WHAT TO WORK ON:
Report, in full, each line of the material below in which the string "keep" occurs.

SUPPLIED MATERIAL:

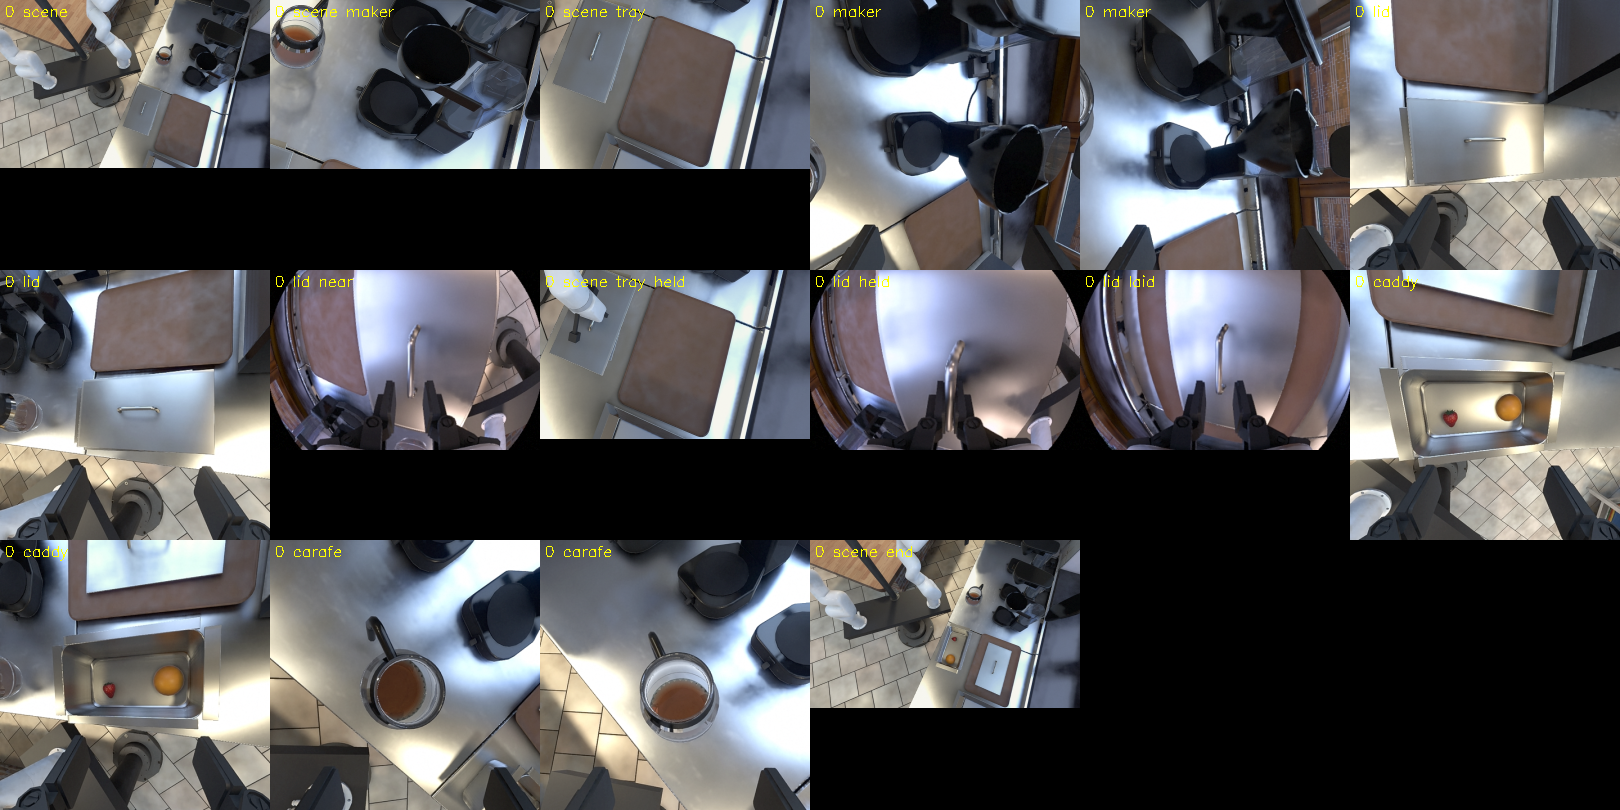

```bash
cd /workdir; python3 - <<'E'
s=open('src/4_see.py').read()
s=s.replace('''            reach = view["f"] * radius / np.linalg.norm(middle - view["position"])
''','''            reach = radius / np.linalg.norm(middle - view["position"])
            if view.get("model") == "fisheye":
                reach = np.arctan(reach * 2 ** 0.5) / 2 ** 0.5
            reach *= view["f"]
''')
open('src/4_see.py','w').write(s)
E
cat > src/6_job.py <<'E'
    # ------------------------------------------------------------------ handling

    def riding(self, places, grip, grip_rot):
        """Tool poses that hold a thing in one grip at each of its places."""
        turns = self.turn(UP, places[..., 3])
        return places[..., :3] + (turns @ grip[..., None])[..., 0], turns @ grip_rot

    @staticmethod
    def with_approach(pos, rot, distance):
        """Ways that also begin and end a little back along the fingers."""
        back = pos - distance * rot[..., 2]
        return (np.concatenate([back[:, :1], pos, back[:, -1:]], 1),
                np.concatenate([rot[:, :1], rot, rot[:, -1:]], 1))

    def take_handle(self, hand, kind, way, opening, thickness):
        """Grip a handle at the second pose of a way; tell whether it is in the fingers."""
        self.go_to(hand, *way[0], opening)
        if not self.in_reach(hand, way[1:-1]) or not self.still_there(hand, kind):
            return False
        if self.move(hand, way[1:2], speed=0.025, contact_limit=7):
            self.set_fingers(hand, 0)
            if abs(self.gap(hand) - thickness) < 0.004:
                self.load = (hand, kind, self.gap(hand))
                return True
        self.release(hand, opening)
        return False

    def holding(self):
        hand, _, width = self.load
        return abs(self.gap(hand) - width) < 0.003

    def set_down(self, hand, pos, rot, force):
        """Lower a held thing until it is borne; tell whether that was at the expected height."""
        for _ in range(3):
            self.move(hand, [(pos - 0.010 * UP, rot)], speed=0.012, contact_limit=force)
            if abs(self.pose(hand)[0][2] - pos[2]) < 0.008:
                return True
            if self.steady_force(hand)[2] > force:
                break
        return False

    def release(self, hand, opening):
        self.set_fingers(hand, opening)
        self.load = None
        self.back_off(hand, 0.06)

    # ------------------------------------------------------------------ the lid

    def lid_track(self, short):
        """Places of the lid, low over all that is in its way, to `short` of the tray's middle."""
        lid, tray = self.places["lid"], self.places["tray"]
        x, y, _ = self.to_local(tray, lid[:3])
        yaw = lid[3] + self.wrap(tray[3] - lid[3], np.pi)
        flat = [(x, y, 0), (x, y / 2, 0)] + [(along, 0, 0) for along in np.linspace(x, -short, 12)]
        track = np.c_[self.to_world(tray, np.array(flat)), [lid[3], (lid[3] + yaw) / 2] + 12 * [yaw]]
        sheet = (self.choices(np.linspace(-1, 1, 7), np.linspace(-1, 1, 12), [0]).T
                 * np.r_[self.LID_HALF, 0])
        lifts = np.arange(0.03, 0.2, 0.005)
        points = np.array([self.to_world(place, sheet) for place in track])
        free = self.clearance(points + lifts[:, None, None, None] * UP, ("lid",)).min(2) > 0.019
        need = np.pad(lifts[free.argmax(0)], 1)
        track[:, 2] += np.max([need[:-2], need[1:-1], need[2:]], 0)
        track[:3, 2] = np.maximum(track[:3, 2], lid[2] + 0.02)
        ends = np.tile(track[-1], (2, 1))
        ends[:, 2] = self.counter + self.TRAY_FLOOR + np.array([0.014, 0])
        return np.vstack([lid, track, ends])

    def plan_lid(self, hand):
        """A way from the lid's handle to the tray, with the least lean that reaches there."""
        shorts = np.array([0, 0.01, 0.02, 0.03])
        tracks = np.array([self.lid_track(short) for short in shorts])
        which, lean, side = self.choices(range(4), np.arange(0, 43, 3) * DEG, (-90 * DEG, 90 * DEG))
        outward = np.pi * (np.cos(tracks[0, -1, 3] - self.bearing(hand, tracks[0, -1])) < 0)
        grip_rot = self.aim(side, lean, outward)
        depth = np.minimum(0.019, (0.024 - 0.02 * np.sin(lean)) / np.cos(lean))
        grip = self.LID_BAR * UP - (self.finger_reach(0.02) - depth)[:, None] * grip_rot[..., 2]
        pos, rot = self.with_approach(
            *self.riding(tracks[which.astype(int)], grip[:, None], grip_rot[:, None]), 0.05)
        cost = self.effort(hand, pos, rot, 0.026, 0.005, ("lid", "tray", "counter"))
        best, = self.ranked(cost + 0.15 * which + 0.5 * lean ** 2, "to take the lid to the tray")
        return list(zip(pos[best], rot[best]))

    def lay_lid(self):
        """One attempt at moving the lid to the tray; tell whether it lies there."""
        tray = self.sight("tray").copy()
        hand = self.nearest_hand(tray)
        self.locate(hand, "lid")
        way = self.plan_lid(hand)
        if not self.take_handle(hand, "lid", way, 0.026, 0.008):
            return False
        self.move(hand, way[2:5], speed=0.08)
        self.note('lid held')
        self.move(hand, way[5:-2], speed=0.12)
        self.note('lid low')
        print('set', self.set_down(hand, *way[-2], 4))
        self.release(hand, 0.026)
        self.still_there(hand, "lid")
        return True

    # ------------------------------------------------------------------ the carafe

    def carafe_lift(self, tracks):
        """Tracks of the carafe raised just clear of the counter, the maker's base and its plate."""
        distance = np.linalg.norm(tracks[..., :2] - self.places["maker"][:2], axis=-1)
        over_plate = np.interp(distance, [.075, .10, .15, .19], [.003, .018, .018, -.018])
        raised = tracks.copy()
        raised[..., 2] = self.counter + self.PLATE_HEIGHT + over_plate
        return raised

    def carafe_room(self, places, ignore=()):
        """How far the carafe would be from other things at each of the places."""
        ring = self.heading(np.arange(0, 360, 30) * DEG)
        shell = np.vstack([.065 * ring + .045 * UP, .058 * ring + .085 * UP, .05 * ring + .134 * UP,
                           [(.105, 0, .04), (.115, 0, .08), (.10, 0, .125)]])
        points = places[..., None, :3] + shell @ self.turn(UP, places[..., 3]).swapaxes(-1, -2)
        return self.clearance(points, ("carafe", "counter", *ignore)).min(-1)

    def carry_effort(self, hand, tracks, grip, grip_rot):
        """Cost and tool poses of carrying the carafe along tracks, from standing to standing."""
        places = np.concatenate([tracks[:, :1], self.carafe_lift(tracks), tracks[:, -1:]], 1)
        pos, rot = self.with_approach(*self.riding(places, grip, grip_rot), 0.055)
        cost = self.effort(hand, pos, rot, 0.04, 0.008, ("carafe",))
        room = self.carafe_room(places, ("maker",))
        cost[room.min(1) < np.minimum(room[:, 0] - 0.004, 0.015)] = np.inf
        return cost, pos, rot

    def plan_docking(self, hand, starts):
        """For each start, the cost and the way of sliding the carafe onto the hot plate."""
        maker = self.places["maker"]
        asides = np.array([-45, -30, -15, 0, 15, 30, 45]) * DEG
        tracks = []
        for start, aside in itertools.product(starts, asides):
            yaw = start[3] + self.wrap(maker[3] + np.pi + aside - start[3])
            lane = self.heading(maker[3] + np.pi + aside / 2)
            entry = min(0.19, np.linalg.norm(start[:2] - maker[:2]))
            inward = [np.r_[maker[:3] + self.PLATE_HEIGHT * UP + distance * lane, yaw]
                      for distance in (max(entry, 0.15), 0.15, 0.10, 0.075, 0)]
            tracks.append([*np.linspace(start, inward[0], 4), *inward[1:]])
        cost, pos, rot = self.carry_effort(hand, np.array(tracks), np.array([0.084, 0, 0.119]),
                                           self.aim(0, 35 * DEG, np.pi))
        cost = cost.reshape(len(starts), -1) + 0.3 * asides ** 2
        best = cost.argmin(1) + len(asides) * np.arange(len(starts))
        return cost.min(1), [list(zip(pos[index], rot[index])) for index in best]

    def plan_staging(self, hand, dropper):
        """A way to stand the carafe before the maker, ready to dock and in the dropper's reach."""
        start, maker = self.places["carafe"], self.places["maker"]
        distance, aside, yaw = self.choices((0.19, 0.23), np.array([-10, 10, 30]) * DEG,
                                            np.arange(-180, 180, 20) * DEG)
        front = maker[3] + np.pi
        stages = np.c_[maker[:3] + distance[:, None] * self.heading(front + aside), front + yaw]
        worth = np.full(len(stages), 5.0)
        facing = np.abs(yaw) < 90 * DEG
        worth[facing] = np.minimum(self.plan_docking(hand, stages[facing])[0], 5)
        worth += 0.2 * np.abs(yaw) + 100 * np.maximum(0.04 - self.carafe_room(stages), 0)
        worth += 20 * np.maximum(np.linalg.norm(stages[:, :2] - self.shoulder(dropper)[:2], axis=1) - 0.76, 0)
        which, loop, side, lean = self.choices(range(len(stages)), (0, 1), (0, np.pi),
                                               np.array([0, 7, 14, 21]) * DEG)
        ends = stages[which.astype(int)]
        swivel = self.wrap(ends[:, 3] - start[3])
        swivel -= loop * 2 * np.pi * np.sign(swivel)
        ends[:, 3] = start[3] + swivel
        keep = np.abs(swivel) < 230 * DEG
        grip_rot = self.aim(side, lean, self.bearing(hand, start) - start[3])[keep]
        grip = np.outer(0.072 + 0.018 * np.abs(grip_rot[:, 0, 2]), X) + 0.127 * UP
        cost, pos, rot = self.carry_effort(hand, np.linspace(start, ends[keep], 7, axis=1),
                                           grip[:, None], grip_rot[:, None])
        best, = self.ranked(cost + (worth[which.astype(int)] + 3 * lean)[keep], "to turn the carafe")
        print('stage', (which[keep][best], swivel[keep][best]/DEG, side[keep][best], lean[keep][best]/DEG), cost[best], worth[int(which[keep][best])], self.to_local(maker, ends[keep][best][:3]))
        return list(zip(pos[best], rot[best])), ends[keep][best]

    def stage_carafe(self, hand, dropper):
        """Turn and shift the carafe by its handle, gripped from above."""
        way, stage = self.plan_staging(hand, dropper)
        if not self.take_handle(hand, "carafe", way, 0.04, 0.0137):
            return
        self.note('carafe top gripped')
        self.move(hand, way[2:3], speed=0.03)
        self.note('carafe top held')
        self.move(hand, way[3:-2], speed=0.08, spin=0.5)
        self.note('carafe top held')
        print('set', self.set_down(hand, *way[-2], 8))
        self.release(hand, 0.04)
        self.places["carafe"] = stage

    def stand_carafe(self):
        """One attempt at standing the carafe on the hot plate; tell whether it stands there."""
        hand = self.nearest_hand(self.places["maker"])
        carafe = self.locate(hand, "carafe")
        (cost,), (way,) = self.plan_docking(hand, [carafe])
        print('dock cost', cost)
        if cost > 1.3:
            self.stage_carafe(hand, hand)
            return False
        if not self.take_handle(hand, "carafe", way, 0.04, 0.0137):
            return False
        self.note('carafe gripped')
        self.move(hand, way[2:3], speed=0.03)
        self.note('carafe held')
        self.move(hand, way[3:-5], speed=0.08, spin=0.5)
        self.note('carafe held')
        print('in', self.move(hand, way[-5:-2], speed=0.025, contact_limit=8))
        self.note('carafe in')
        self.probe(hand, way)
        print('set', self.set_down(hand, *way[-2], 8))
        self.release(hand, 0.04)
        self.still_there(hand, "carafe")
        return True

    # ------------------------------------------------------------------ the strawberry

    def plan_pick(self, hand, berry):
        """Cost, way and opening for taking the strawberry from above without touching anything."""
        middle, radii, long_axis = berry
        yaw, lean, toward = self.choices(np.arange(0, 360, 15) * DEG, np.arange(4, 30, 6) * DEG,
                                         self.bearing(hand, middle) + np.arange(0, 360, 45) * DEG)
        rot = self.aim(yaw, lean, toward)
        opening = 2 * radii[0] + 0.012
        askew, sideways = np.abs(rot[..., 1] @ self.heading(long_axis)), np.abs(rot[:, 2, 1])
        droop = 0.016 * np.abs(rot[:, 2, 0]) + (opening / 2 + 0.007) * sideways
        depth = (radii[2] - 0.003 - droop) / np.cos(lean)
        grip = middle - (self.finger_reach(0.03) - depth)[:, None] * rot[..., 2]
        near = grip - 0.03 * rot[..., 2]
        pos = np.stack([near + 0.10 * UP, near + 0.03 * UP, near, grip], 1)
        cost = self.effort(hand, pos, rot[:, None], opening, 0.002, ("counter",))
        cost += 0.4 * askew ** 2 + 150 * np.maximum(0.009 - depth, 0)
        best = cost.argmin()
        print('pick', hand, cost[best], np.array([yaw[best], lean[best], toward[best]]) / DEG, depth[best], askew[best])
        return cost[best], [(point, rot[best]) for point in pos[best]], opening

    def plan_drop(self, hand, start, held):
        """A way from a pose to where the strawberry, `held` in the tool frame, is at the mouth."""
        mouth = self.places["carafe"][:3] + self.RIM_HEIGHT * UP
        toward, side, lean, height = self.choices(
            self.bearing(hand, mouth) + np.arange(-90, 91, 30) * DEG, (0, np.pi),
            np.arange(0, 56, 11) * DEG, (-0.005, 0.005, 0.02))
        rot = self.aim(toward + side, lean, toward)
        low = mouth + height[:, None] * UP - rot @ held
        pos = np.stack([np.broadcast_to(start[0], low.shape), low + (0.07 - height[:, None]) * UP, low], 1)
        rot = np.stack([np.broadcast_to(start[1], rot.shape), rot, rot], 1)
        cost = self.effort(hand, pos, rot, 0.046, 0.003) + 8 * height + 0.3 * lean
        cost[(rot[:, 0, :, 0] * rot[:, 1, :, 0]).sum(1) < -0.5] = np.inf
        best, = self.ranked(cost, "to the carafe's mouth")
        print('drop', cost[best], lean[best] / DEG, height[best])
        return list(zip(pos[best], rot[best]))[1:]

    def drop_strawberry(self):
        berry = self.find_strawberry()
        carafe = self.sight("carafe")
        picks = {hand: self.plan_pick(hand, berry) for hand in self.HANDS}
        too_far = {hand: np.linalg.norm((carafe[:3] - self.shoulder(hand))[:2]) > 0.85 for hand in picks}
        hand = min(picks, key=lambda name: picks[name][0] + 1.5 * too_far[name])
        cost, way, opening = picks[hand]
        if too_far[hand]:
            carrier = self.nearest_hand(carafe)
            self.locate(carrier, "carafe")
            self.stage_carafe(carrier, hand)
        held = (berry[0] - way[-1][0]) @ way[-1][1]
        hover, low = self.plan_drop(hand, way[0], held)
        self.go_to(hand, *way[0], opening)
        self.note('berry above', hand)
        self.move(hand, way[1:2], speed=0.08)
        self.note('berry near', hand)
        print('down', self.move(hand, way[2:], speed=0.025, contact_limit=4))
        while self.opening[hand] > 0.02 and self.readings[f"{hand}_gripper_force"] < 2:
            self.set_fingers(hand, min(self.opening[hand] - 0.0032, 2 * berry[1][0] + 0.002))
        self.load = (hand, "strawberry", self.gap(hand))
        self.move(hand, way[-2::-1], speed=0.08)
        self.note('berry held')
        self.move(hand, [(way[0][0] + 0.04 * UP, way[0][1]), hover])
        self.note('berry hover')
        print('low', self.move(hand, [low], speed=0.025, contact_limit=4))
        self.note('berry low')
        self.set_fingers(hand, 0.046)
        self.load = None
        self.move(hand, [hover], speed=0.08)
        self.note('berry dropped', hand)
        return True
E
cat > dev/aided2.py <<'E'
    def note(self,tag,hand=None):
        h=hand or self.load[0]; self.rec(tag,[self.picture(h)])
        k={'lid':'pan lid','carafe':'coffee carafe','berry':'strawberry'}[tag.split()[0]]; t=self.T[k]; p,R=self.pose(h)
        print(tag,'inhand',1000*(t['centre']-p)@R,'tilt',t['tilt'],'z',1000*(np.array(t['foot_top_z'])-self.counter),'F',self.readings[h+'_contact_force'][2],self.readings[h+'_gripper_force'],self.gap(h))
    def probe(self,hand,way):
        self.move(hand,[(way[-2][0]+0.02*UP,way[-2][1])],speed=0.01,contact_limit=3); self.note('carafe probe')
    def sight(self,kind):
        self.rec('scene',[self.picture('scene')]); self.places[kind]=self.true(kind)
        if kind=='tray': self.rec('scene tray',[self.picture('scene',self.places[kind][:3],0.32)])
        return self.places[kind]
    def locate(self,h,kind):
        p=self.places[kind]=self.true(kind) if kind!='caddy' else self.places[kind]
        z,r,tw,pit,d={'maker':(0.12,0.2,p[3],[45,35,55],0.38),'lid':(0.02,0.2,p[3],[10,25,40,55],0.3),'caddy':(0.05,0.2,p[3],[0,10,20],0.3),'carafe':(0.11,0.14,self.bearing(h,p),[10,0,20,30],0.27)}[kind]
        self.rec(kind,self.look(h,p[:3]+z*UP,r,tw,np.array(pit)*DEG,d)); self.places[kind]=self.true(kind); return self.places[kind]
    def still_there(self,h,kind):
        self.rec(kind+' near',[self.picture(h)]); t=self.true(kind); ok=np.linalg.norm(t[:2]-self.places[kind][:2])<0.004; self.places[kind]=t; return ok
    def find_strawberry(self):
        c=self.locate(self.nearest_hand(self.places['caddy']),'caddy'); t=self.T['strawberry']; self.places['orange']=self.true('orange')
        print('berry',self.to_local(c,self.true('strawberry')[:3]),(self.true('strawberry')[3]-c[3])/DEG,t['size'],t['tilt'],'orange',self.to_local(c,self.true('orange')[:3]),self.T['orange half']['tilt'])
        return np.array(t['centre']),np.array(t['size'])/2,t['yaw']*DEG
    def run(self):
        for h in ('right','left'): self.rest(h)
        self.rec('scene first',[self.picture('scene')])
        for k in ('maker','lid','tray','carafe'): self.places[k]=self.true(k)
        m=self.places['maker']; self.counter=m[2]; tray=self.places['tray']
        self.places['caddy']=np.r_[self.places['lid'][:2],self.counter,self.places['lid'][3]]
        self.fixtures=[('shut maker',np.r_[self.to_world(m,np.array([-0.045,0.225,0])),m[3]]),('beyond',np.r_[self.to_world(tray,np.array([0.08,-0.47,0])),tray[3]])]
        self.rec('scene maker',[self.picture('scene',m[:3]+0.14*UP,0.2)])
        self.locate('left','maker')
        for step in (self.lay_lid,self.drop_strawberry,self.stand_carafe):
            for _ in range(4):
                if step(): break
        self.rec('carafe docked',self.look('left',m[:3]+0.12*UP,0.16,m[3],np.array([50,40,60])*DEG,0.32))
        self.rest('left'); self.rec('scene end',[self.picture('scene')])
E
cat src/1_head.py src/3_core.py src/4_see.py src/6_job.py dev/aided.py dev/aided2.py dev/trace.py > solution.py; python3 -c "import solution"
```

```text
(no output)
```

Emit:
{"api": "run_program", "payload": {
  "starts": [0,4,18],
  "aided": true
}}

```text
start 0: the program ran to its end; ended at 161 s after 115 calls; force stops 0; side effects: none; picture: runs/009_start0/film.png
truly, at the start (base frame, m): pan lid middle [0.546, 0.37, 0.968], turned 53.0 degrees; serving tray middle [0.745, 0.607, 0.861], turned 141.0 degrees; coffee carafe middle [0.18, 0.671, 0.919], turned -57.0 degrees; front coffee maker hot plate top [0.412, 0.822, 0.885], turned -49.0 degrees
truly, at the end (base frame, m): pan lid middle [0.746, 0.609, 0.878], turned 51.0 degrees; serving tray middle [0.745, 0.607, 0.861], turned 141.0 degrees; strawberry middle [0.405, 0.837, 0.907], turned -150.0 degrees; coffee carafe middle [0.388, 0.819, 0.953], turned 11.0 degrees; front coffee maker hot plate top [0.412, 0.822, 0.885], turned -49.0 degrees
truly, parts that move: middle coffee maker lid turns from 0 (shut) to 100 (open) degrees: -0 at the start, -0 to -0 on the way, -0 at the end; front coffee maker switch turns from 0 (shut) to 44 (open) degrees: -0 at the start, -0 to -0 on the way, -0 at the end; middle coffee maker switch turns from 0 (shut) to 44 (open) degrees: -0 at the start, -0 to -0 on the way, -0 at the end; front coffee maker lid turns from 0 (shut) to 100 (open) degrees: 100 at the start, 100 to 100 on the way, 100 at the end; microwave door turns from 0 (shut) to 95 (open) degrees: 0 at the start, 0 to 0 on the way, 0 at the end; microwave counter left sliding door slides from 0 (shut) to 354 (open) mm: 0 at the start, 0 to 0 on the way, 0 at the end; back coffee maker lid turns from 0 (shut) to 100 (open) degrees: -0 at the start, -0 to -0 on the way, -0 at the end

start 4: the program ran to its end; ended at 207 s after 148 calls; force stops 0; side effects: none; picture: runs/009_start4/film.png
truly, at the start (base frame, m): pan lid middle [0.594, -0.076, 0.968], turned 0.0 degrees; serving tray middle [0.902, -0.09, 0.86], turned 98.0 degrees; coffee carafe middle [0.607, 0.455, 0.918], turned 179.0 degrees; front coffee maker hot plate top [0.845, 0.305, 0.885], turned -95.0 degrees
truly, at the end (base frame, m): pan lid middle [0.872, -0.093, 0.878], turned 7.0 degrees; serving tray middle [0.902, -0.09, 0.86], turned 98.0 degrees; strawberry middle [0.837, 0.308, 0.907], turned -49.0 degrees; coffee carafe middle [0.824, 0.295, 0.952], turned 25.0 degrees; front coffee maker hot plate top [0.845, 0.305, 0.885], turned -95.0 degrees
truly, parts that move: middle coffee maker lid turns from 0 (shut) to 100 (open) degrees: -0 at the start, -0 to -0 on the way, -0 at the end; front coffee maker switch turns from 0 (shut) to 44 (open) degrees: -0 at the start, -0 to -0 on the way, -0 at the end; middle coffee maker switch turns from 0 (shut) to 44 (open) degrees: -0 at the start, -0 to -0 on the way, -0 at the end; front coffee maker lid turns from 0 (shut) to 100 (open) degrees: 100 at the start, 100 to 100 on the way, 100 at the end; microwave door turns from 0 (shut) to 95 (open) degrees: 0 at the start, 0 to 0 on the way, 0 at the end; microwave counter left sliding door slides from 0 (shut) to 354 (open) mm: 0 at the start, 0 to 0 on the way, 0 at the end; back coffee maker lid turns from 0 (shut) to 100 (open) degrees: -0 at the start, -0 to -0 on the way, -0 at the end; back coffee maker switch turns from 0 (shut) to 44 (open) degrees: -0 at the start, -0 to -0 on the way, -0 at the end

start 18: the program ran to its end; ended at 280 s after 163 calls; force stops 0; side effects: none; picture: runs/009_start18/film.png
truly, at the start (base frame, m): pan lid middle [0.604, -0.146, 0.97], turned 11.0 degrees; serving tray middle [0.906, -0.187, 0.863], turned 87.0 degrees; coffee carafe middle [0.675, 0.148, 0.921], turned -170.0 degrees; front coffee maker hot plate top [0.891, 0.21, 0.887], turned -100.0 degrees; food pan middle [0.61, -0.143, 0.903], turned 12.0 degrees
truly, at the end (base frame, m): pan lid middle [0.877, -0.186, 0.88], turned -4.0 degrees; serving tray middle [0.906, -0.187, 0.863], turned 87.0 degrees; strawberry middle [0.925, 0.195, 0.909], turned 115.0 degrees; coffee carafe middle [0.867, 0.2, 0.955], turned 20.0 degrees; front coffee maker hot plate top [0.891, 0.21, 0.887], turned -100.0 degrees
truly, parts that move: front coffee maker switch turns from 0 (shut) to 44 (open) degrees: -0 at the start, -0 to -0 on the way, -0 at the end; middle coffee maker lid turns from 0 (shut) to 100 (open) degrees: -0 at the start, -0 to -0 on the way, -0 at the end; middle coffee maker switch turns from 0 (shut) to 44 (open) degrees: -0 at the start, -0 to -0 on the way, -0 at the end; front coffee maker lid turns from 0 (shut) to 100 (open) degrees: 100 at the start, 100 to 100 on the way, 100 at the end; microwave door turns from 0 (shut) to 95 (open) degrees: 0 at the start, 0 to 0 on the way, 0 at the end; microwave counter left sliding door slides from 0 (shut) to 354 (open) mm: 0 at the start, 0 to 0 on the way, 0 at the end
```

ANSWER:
        keep = np.abs(swivel) < 230 * DEG
        grip_rot = self.aim(side, lean, self.bearing(hand, start) - start[3])[keep]
        cost, pos, rot = self.carry_effort(hand, np.linspace(start, ends[keep], 7, axis=1),
        best, = self.ranked(cost + (worth[which.astype(int)] + 3 * lean)[keep], "to turn the carafe")
        print('stage', (which[keep][best], swivel[keep][best]/DEG, side[keep][best], lean[keep][best]/DEG), cost[best], worth[int(which[keep][best])], self.to_local(maker, ends[keep][best][:3]))
        return list(zip(pos[best], rot[best])), ends[keep][best]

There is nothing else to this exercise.